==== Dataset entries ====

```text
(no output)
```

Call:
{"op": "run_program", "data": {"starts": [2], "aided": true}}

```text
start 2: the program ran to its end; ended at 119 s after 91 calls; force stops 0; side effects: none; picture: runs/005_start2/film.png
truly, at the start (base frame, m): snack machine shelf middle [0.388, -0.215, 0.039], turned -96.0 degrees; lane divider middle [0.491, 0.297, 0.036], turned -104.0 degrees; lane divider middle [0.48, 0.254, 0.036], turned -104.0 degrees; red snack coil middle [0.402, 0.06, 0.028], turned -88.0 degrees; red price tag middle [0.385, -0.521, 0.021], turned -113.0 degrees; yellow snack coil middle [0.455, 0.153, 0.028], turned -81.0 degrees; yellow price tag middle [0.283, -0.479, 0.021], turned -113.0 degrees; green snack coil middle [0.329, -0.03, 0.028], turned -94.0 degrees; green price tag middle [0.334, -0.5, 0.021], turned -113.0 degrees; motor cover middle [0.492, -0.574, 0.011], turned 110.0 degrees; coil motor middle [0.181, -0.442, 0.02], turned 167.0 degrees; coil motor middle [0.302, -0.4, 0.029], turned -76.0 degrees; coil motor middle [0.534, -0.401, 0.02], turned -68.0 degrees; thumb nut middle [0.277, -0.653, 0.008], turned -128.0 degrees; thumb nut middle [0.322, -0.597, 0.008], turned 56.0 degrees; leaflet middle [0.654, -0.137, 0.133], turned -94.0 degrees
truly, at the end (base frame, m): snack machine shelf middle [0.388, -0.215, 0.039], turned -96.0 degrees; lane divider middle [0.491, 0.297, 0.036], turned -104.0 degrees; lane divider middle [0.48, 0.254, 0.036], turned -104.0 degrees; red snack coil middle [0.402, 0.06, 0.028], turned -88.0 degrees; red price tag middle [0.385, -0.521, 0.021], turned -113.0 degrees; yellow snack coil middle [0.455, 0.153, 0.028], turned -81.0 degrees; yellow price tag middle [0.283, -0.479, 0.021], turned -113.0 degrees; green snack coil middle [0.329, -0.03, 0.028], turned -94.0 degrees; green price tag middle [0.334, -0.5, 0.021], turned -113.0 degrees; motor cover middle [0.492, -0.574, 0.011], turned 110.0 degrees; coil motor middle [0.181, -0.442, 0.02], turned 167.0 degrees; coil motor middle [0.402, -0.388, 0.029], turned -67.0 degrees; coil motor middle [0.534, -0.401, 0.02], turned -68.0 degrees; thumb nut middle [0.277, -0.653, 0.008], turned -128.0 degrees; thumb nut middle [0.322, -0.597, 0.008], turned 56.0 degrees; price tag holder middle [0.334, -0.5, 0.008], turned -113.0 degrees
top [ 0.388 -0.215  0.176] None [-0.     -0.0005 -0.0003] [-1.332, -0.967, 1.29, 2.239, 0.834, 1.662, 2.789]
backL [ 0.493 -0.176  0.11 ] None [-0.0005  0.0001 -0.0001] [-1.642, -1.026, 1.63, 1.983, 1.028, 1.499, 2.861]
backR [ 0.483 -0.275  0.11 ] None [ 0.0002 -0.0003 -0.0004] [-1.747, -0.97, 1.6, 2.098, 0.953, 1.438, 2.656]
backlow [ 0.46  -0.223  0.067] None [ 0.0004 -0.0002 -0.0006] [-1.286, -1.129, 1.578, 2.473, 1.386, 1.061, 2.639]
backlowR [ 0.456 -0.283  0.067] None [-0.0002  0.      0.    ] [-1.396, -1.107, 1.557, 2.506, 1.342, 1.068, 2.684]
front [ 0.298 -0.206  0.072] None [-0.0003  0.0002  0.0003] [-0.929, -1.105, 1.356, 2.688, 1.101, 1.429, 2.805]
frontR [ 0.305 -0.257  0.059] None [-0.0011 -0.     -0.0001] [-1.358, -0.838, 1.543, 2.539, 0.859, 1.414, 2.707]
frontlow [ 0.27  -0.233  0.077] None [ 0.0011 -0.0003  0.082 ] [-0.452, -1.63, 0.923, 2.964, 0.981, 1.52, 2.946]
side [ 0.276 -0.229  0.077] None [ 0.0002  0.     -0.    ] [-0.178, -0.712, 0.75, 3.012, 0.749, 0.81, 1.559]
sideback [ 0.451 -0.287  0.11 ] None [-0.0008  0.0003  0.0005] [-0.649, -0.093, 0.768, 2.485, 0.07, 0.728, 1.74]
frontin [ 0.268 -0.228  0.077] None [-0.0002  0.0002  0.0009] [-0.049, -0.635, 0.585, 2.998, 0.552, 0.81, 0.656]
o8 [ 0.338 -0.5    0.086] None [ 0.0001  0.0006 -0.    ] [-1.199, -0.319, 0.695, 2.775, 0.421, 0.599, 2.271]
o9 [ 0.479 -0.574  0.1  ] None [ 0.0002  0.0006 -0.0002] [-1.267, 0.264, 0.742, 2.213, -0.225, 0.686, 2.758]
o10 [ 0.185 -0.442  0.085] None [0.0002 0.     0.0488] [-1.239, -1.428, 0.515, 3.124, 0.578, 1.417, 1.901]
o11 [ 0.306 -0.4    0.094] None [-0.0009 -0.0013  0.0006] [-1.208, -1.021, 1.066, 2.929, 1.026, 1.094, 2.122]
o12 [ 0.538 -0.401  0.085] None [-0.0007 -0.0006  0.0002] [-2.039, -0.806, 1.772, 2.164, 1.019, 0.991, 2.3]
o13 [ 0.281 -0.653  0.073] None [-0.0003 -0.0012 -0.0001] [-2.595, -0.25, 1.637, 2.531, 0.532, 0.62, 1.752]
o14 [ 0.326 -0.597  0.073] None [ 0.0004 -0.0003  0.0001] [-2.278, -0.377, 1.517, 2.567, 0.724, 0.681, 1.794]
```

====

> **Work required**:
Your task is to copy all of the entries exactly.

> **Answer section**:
```text
(no output)
```

Call:
{"op": "run_program", "data": {"starts": [2], "aided": true}}

```text
start 2: the program ran to its end; ended at 119 s after 91 calls; force stops 0; side effects: none; picture: runs/005_start2/film.png
truly, at the start (base frame, m): snack machine shelf middle [0.388, -0.215, 0.039], turned -96.0 degrees; lane divider middle [0.491, 0.297, 0.036], turned -104.0 degrees; lane divider middle [0.48, 0.254, 0.036], turned -104.0 degrees; red snack coil middle [0.402, 0.06, 0.028], turned -88.0 degrees; red price tag middle [0.385, -0.521, 0.021], turned -113.0 degrees; yellow snack coil middle [0.455, 0.153, 0.028], turned -81.0 degrees; yellow price tag middle [0.283, -0.479, 0.021], turned -113.0 degrees; green snack coil middle [0.329, -0.03, 0.028], turned -94.0 degrees; green price tag middle [0.334, -0.5, 0.021], turned -113.0 degrees; motor cover middle [0.492, -0.574, 0.011], turned 110.0 degrees; coil motor middle [0.181, -0.442, 0.02], turned 167.0 degrees; coil motor middle [0.302, -0.4, 0.029], turned -76.0 degrees; coil motor middle [0.534, -0.401, 0.02], turned -68.0 degrees; thumb nut middle [0.277, -0.653, 0.008], turned -128.0 degrees; thumb nut middle [0.322, -0.597, 0.008], turned 56.0 degrees; leaflet middle [0.654, -0.137, 0.133], turned -94.0 degrees
truly, at the end (base frame, m): snack machine shelf middle [0.388, -0.215, 0.039], turned -96.0 degrees; lane divider middle [0.491, 0.297, 0.036], turned -104.0 degrees; lane divider middle [0.48, 0.254, 0.036], turned -104.0 degrees; red snack coil middle [0.402, 0.06, 0.028], turned -88.0 degrees; red price tag middle [0.385, -0.521, 0.021], turned -113.0 degrees; yellow snack coil middle [0.455, 0.153, 0.028], turned -81.0 degrees; yellow price tag middle [0.283, -0.479, 0.021], turned -113.0 degrees; green snack coil middle [0.329, -0.03, 0.028], turned -94.0 degrees; green price tag middle [0.334, -0.5, 0.021], turned -113.0 degrees; motor cover middle [0.492, -0.574, 0.011], turned 110.0 degrees; coil motor middle [0.181, -0.442, 0.02], turned 167.0 degrees; coil motor middle [0.402, -0.388, 0.029], turned -67.0 degrees; coil motor middle [0.534, -0.401, 0.02], turned -68.0 degrees; thumb nut middle [0.277, -0.653, 0.008], turned -128.0 degrees; thumb nut middle [0.322, -0.597, 0.008], turned 56.0 degrees; price tag holder middle [0.334, -0.5, 0.008], turned -113.0 degrees
top [ 0.388 -0.215  0.176] None [-0.     -0.0005 -0.0003] [-1.332, -0.967, 1.29, 2.239, 0.834, 1.662, 2.789]
backL [ 0.493 -0.176  0.11 ] None [-0.0005  0.0001 -0.0001] [-1.642, -1.026, 1.63, 1.983, 1.028, 1.499, 2.861]
backR [ 0.483 -0.275  0.11 ] None [ 0.0002 -0.0003 -0.0004] [-1.747, -0.97, 1.6, 2.098, 0.953, 1.438, 2.656]
backlow [ 0.46  -0.223  0.067] None [ 0.0004 -0.0002 -0.0006] [-1.286, -1.129, 1.578, 2.473, 1.386, 1.061, 2.639]
backlowR [ 0.456 -0.283  0.067] None [-0.0002  0.      0.    ] [-1.396, -1.107, 1.557, 2.506, 1.342, 1.068, 2.684]
front [ 0.298 -0.206  0.072] None [-0.0003  0.0002  0.0003] [-0.929, -1.105, 1.356, 2.688, 1.101, 1.429, 2.805]
frontR [ 0.305 -0.257  0.059] None [-0.0011 -0.     -0.0001] [-1.358, -0.838, 1.543, 2.539, 0.859, 1.414, 2.707]
frontlow [ 0.27  -0.233  0.077] None [ 0.0011 -0.0003  0.082 ] [-0.452, -1.63, 0.923, 2.964, 0.981, 1.52, 2.946]
side [ 0.276 -0.229  0.077] None [ 0.0002  0.     -0.    ] [-0.178, -0.712, 0.75, 3.012, 0.749, 0.81, 1.559]
sideback [ 0.451 -0.287  0.11 ] None [-0.0008  0.0003  0.0005] [-0.649, -0.093, 0.768, 2.485, 0.07, 0.728, 1.74]
frontin [ 0.268 -0.228  0.077] None [-0.0002  0.0002  0.0009] [-0.049, -0.635, 0.585, 2.998, 0.552, 0.81, 0.656]
o8 [ 0.338 -0.5    0.086] None [ 0.0001  0.0006 -0.    ] [-1.199, -0.319, 0.695, 2.775, 0.421, 0.599, 2.271]
o9 [ 0.479 -0.574  0.1  ] None [ 0.0002  0.0006 -0.0002] [-1.267, 0.264, 0.742, 2.213, -0.225, 0.686, 2.758]
o10 [ 0.185 -0.442  0.085] None [0.0002 0.     0.0488] [-1.239, -1.428, 0.515, 3.124, 0.578, 1.417, 1.901]
o11 [ 0.306 -0.4    0.094] None [-0.0009 -0.0013  0.0006] [-1.208, -1.021, 1.066, 2.929, 1.026, 1.094, 2.122]
o12 [ 0.538 -0.401  0.085] None [-0.0007 -0.0006  0.0002] [-2.039, -0.806, 1.772, 2.164, 1.019, 0.991, 2.3]
o13 [ 0.281 -0.653  0.073] None [-0.0003 -0.0012 -0.0001] [-2.595, -0.25, 1.637, 2.531, 0.532, 0.62, 1.752]
o14 [ 0.326 -0.597  0.073] None [ 0.0004 -0.0003  0.0001] [-2.278, -0.377, 1.517, 2.567, 0.724, 0.681, 1.794]
```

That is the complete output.